Près d’un an avant la décision de la Cour suprême ("Dobbs contre Jackson") rendue en juin 2022 annulant le droit à l'avortement aux États-Unis, une équipe interdisciplinaire de l'université de Pennsylvanie et du Children's Hospital of Philadelphia (CHOP) a commencé à étudier le lien entre avortement et suicide.
Alors que les discussions sur l'accès aux soins de reproduction ont pris une urgence renouvelée depuis, les résultats de leurs travaux ont été publiés ce 28 décembre dans JAMA Psychiatry. Ils montrent qu'aux États-Unis, la restriction de l'accès à l'avortement est liée à risque accru de suicide chez les femmes en âge de procréer.
Femmes : les lois anti-avortement liées à une hausse du taux de suicide
Pour obtenir ces résultats, les chercheurs ont utilisé des données nationales sur une période de 42 ans (de 1974 à 2016), en couvrant l'ensemble de la population de femmes adultes pendant cette période. Ensuite, chez les femmes en âge de procréer, ils ont analysé les taux de suicide avant et après l'entrée en vigueur de lois restrictives en matière de reproduction, comparant ces chiffres aux tendances générales du suicide et à ces taux dans des endroits où il n'y a pas de telles restrictions. "Comparativement, les femmes qui ont subi le choc de ce type de législation restrictive ont connu une augmentation significative du taux de suicide", explique Jonathan Zandberg, co-auteur de l’étude, dans un communiqué.
Ensuite, les chercheurs ont examiné si la découverte était spécifique aux femmes en âge de procréer ou pouvait être observée dans d'autres populations. À titre de comparaison, ils ont effectué la même analyse pour toutes les femmes de 45 à 64 ans et n'ont observé aucun lien. Enfin, ils ont examiné une autre cause fréquente de décès, les taux de mortalité liés aux véhicules à moteur, et n'ont également constaté aucun effet.

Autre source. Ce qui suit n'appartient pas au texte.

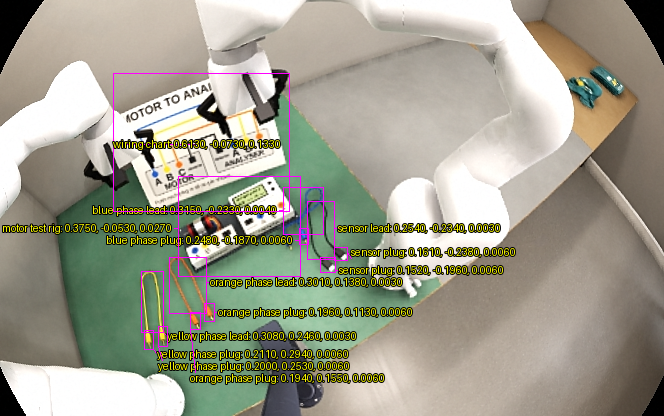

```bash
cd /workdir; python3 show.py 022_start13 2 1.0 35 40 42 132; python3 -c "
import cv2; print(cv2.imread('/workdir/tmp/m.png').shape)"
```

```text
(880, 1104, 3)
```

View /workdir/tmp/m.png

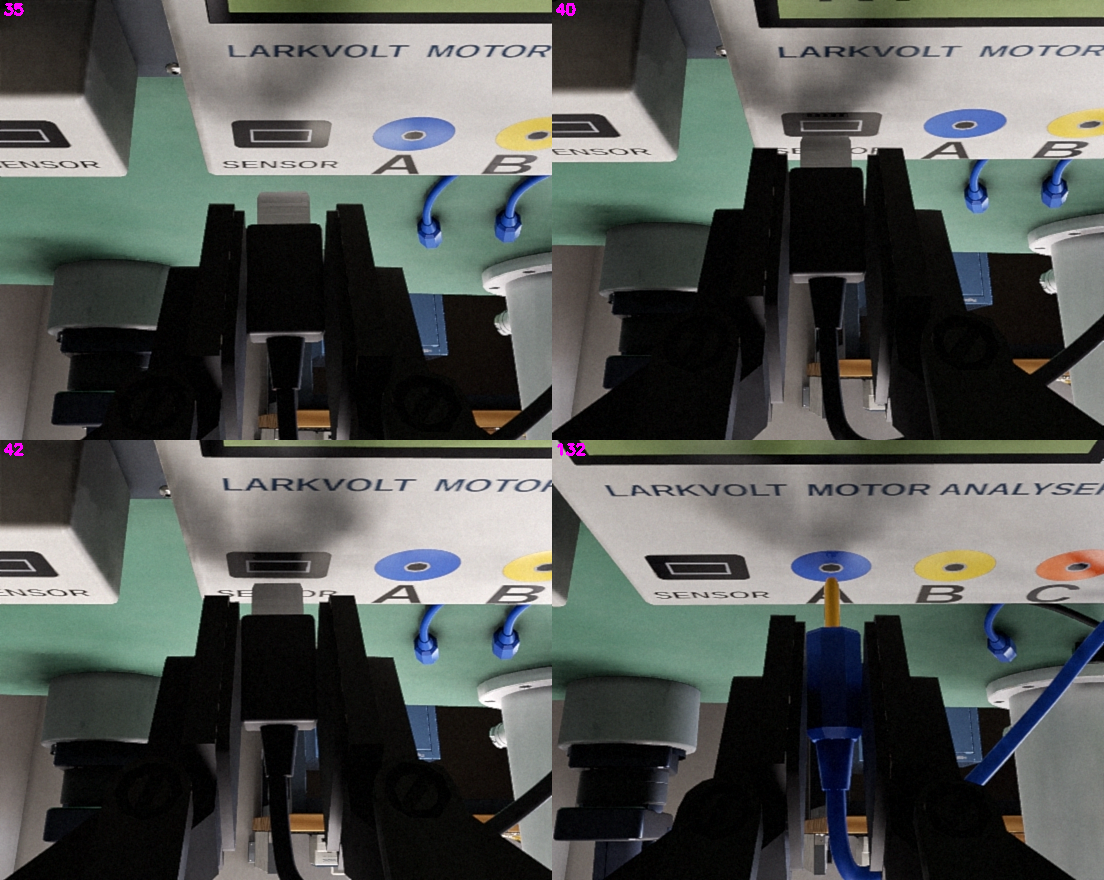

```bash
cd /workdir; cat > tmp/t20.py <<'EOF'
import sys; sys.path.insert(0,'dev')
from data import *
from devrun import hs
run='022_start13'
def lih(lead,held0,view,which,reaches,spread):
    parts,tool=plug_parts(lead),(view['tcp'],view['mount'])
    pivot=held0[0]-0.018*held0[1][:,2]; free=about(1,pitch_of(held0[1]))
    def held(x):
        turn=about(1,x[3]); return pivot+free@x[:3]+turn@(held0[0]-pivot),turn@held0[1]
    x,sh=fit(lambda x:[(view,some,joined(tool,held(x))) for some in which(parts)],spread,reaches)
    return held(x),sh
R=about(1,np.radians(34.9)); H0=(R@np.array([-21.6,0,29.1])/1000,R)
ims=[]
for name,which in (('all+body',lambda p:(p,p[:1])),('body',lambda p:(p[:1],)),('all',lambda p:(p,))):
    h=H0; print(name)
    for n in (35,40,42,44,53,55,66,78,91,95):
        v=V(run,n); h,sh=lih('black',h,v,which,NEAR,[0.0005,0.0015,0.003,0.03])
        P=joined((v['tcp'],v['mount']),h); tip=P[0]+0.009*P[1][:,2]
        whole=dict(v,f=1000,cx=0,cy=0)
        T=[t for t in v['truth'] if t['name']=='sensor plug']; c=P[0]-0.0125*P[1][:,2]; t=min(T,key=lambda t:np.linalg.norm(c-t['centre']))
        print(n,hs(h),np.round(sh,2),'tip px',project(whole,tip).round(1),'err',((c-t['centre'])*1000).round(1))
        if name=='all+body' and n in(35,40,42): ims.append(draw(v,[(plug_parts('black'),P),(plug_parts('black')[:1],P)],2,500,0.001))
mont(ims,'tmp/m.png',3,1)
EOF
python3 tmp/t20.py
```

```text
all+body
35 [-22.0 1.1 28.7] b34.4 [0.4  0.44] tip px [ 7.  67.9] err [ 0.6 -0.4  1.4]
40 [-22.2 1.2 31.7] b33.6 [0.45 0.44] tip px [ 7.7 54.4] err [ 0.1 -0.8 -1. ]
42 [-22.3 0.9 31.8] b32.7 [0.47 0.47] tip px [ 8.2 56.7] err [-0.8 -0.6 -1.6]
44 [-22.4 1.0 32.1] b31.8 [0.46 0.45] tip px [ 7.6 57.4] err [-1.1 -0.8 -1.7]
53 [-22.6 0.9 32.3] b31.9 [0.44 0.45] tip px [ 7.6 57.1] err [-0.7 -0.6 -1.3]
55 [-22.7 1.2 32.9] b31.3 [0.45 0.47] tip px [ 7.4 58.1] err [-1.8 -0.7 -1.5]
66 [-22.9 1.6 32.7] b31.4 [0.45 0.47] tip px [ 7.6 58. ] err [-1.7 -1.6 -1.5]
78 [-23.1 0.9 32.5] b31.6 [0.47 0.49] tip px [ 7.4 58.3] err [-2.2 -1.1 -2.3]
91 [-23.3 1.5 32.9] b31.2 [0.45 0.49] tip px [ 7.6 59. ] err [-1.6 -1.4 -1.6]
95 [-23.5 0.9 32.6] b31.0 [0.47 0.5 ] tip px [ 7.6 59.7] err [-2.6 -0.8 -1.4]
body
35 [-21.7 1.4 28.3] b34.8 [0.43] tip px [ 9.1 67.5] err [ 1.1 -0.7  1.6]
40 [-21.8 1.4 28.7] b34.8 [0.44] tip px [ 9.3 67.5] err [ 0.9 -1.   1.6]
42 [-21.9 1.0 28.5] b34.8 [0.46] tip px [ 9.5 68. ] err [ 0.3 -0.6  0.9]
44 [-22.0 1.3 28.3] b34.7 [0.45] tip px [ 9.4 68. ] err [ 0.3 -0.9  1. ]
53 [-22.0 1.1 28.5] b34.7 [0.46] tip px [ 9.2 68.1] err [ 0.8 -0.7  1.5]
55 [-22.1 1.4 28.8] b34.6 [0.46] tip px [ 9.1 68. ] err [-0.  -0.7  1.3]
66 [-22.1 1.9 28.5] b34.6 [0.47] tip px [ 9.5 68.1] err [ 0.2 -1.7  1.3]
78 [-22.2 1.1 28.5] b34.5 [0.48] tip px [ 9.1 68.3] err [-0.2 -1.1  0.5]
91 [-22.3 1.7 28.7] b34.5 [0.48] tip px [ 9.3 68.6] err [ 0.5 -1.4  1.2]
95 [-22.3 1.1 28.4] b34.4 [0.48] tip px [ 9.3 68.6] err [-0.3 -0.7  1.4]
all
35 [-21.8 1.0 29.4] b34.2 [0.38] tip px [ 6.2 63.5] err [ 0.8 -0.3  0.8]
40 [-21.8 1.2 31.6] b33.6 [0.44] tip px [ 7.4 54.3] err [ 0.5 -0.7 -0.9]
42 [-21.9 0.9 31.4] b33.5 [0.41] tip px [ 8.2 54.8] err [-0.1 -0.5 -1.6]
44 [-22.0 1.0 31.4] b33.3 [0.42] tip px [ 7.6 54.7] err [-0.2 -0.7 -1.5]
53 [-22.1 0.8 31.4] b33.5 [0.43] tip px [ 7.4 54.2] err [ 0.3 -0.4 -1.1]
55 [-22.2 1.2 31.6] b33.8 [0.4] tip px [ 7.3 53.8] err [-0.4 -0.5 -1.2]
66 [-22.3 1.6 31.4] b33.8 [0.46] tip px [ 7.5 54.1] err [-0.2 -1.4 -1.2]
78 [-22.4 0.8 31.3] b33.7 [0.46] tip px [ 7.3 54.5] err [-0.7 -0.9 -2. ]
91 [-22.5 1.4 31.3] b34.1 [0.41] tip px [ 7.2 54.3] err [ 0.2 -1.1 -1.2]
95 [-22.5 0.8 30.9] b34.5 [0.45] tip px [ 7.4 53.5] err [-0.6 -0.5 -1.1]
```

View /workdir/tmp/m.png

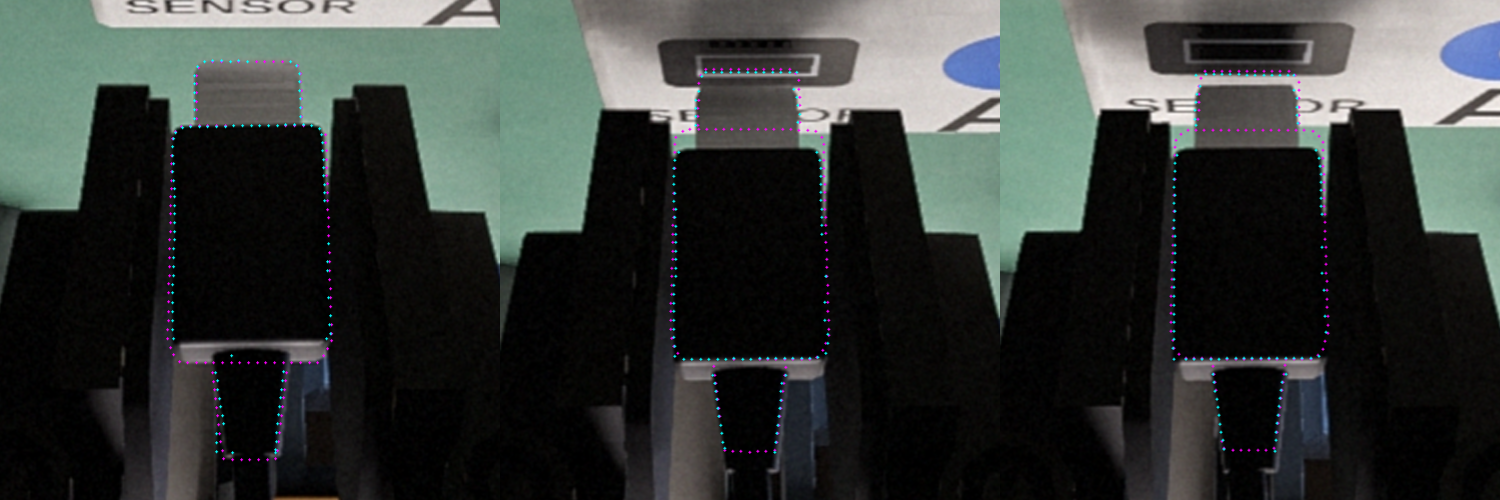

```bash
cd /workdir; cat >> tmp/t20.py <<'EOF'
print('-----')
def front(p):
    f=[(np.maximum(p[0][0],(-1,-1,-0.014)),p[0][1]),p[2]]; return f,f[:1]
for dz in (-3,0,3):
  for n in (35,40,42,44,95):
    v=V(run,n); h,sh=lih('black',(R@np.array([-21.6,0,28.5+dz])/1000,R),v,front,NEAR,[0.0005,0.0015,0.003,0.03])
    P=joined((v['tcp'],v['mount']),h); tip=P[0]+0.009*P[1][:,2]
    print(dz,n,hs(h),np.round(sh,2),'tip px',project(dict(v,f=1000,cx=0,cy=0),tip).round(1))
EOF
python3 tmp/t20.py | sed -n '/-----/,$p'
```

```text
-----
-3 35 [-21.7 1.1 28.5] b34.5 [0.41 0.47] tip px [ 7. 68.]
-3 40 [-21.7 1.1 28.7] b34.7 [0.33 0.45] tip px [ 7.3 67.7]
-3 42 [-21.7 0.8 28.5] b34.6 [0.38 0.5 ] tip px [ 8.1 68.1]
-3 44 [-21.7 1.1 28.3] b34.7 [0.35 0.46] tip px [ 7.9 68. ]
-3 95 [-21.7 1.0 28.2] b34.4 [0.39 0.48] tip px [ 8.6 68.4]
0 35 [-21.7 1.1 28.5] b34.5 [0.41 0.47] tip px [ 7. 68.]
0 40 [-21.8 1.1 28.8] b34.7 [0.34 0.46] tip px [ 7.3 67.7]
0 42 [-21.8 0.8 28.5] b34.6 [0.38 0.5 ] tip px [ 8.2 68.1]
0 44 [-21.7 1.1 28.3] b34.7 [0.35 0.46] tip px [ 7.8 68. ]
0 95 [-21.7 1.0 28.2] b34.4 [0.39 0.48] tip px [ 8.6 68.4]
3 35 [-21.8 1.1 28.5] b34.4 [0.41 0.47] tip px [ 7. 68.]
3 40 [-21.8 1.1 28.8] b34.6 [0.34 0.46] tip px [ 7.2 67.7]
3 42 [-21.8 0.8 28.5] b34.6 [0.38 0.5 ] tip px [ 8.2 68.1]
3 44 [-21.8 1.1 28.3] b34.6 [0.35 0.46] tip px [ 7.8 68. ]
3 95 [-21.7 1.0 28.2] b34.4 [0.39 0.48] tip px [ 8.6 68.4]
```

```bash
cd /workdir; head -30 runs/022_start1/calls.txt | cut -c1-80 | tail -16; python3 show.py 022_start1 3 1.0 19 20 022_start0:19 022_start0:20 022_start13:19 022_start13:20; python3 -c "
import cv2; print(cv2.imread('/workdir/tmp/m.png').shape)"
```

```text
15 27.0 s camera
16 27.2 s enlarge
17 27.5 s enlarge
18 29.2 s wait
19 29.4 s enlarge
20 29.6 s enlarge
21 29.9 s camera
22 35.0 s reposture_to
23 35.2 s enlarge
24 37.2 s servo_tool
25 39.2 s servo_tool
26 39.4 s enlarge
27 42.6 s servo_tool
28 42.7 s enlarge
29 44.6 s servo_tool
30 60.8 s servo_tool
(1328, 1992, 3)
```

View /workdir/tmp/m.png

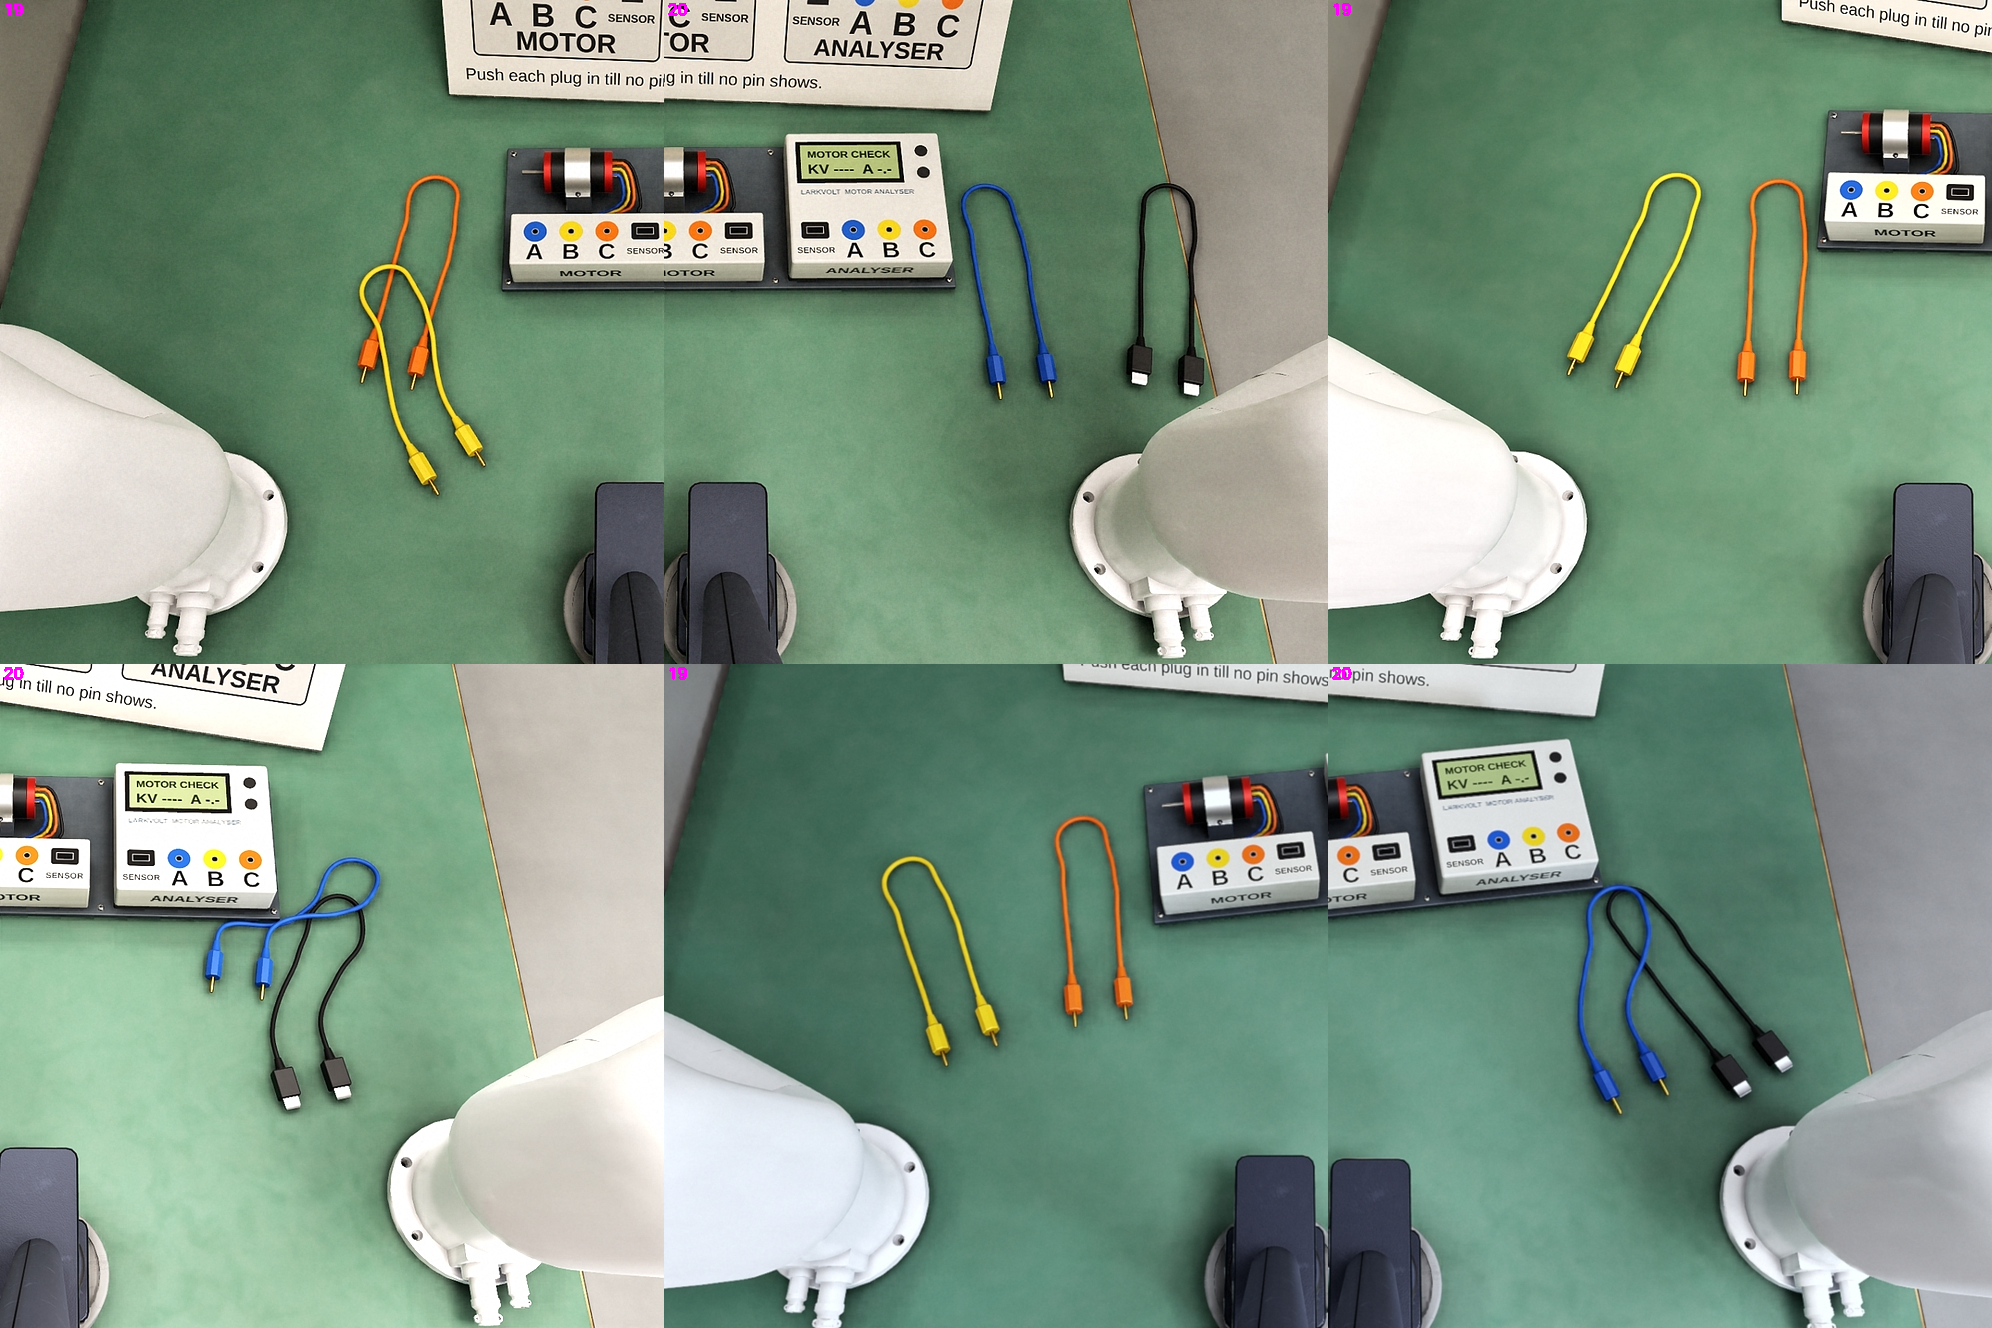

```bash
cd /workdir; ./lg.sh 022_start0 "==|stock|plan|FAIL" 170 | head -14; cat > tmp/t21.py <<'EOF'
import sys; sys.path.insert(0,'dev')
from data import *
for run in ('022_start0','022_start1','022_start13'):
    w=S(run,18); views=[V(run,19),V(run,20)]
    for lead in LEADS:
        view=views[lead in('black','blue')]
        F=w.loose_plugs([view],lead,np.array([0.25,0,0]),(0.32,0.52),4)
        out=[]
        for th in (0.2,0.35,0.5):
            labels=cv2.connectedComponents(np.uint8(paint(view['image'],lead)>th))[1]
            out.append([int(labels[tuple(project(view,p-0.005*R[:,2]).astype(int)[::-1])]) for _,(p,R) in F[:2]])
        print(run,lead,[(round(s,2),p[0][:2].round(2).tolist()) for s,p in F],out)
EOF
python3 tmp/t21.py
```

Avortement : de meilleures politiques de prévention du suicide nécessaires
Cependant, plusieurs limites demeurent à ces conclusions qui empêchent d’établir un lien de cause à effet entièrement sûr, notamment le fait que les chercheurs n'avaient pas accès aux données sur les expériences ou sur la santé mentale des femmes individuellement.
Pourtant, même avec ces limites, les chercheurs affirment que les résultats ont de nombreuses implications cliniques, politiques et éthiques. D'une part, reconnaître ce lien peut changer la façon dont les médecins et les autres fournisseurs de soins de santé abordent la classification du risque de suicide chez les femmes en âge de procréer. Au-delà de cela, pour les auteurs de l'étude, cela met en lumière la nécessité de meilleures politiques de prévention du suicide et ajoute des données concrètes au débat éthique sur l'accès à l'avortement.
L’équipe de chercheurs souligne notamment qu'il est important d'avoir un aperçu des tendances actuelles pour planifier des scénarios futurs dans lesquels des restrictions partielles se transformeraient en restrictions à part entière ou même en criminalisation de l'avortement, que ce soit aux États-Unis, en Europe ou ailleurs.